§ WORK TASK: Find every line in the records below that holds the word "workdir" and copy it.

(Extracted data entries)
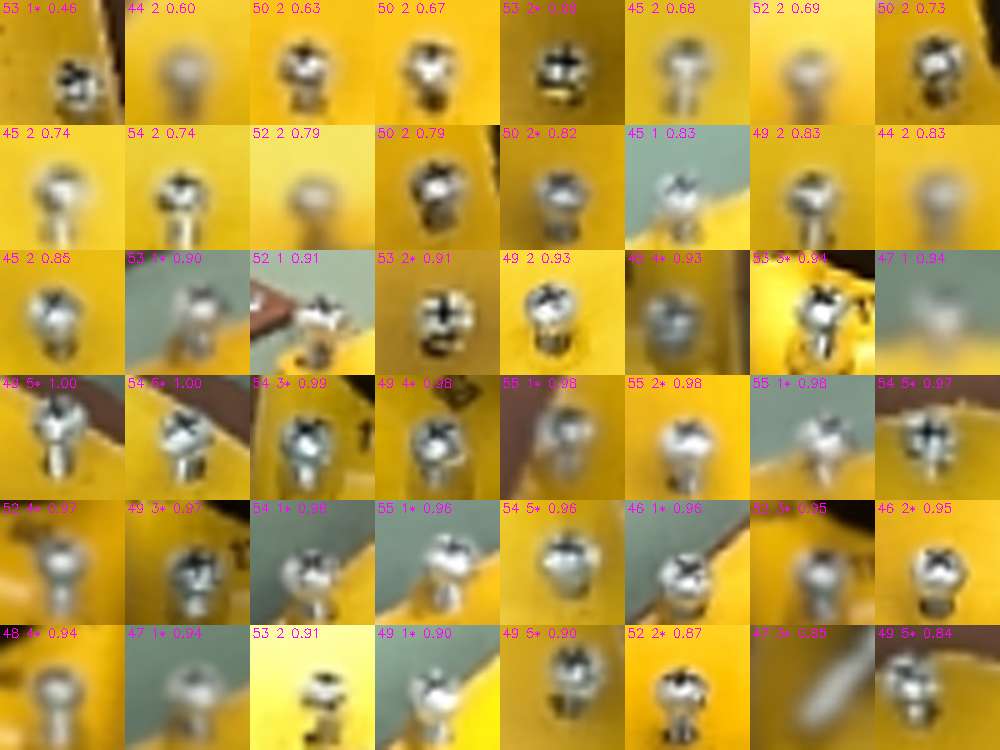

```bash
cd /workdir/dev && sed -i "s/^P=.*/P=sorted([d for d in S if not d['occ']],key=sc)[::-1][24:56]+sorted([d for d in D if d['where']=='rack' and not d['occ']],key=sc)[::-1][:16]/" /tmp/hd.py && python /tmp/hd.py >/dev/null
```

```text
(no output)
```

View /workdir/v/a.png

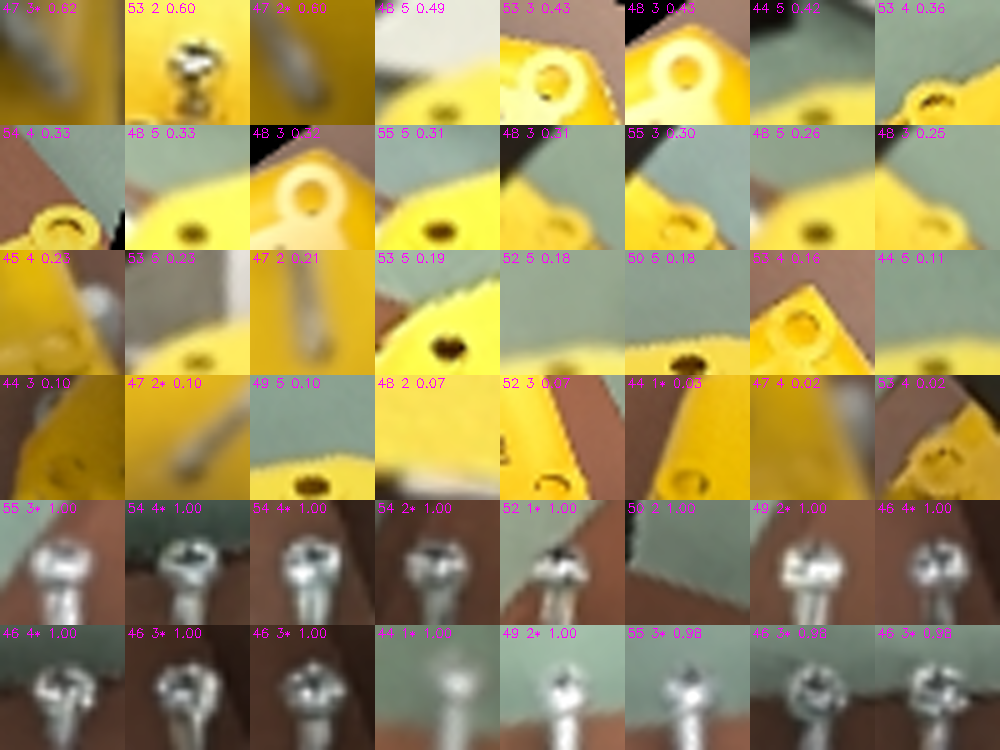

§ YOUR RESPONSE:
cd /workdir/dev && sed -i "s/^P=.*/P=sorted([d for d in S if not d['occ']],key=sc)[::-1][24:56]+sorted([d for d in D if d['where']=='rack' and not d['occ']],key=sc)[::-1][:16]/" /tmp/hd.py && python /tmp/hd.py >/dev/null
View /workdir/v/a.png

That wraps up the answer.